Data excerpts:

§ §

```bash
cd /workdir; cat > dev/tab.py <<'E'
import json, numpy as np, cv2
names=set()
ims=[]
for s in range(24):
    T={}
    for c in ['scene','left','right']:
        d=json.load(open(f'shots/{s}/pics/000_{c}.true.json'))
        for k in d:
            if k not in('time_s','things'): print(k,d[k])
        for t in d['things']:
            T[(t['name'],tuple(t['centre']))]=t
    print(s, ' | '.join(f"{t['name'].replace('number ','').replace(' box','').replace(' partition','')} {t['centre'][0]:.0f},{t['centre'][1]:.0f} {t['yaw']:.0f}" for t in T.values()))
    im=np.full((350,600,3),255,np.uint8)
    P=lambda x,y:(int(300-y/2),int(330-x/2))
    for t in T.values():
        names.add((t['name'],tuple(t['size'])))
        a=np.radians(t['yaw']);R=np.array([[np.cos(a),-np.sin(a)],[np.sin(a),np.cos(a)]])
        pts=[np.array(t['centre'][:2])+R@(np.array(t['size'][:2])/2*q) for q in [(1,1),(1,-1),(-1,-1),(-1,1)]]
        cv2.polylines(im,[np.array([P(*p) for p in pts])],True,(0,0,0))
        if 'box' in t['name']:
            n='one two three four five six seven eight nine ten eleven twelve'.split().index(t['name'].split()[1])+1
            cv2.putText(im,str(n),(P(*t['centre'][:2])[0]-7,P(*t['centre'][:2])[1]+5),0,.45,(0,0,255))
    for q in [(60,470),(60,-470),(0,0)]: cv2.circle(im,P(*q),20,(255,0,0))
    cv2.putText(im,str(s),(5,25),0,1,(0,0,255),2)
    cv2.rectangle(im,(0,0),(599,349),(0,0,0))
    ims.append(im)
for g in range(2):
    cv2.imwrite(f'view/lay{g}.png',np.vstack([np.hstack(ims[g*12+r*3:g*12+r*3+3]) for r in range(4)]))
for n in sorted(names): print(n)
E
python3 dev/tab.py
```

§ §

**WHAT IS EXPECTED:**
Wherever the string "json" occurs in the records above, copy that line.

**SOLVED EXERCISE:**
import json, numpy as np, cv2
        d=json.load(open(f'shots/{s}/pics/000_{c}.true.json'))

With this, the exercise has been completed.